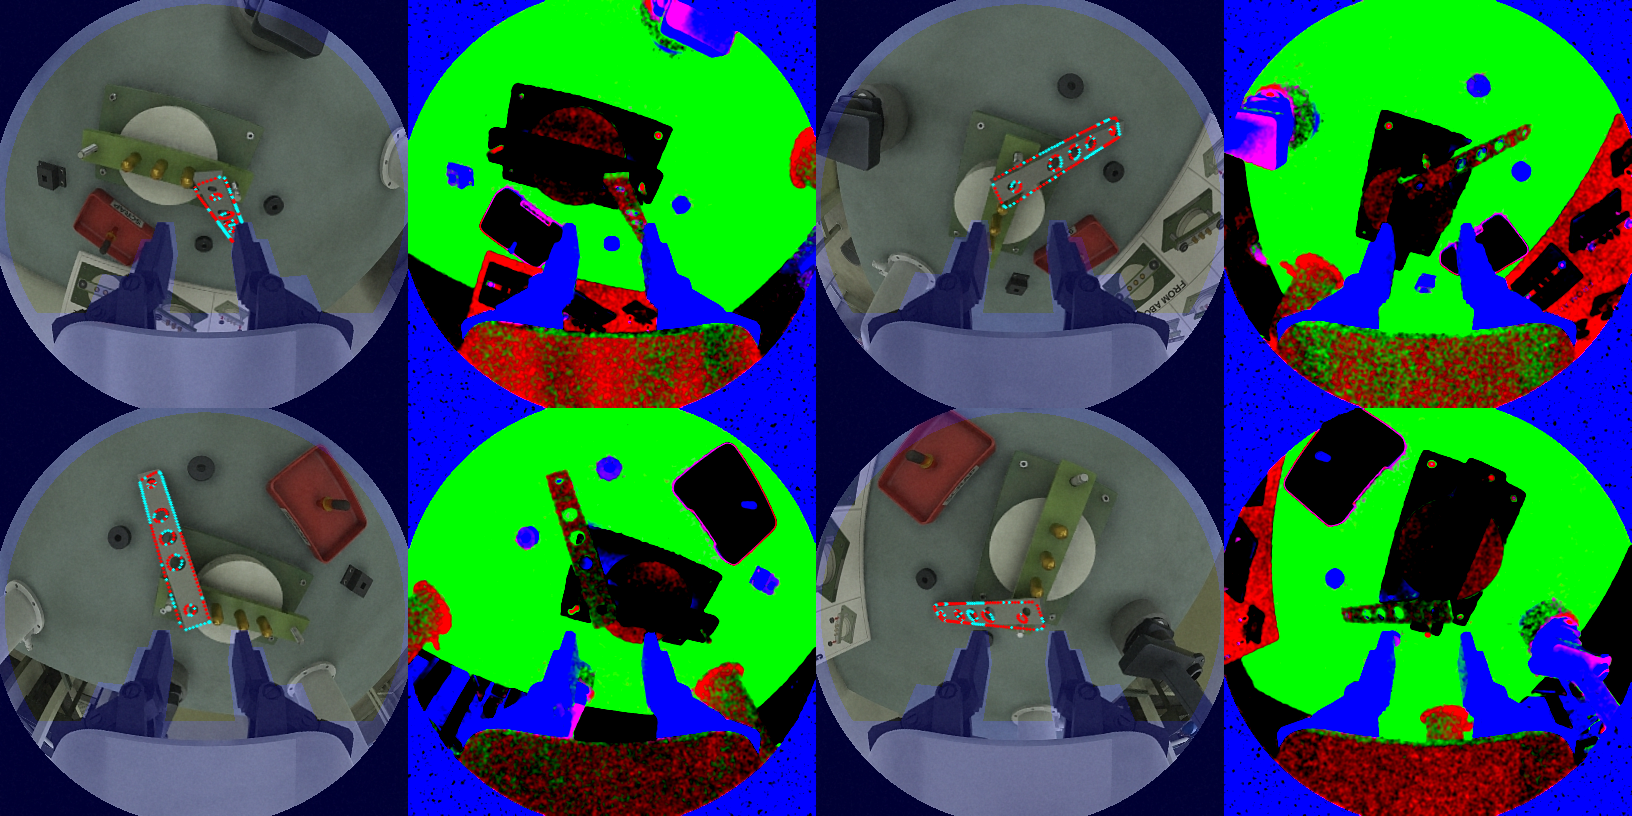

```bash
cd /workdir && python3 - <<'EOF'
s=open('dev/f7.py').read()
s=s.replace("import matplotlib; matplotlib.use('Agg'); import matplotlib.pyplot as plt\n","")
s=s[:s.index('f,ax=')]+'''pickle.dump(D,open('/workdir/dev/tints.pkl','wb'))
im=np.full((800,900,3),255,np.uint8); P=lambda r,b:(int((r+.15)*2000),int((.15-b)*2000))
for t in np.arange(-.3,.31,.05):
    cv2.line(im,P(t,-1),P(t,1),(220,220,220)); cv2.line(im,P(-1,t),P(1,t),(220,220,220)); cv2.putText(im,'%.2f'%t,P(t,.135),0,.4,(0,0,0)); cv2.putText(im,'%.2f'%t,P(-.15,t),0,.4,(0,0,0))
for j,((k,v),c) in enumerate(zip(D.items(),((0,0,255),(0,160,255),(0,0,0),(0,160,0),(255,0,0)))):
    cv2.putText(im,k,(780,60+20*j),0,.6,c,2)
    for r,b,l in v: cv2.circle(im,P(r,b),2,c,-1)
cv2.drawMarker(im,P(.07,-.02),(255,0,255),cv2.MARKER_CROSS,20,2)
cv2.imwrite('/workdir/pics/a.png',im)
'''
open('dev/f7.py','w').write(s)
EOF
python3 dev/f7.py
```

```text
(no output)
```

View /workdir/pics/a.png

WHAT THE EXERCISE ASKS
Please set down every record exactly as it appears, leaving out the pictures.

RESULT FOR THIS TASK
```bash
cd /workdir && python3 - <<'EOF'
s=open('dev/f7.py').read()
s=s.replace("import matplotlib; matplotlib.use('Agg'); import matplotlib.pyplot as plt\n","")
s=s[:s.index('f,ax=')]+'''pickle.dump(D,open('/workdir/dev/tints.pkl','wb'))
im=np.full((800,900,3),255,np.uint8); P=lambda r,b:(int((r+.15)*2000),int((.15-b)*2000))
for t in np.arange(-.3,.31,.05):
    cv2.line(im,P(t,-1),P(t,1),(220,220,220)); cv2.line(im,P(-1,t),P(1,t),(220,220,220)); cv2.putText(im,'%.2f'%t,P(t,.135),0,.4,(0,0,0)); cv2.putText(im,'%.2f'%t,P(-.15,t),0,.4,(0,0,0))
for j,((k,v),c) in enumerate(zip(D.items(),((0,0,255),(0,160,255),(0,0,0),(0,160,0),(255,0,0)))):
    cv2.putText(im,k,(780,60+20*j),0,.6,c,2)
    for r,b,l in v: cv2.circle(im,P(r,b),2,c,-1)
cv2.drawMarker(im,P(.07,-.02),(255,0,255),cv2.MARKER_CROSS,20,2)
cv2.imwrite('/workdir/pics/a.png',im)
'''
open('dev/f7.py','w').write(s)
EOF
python3 dev/f7.py
```

```text
(no output)
```

View /workdir/pics/a.png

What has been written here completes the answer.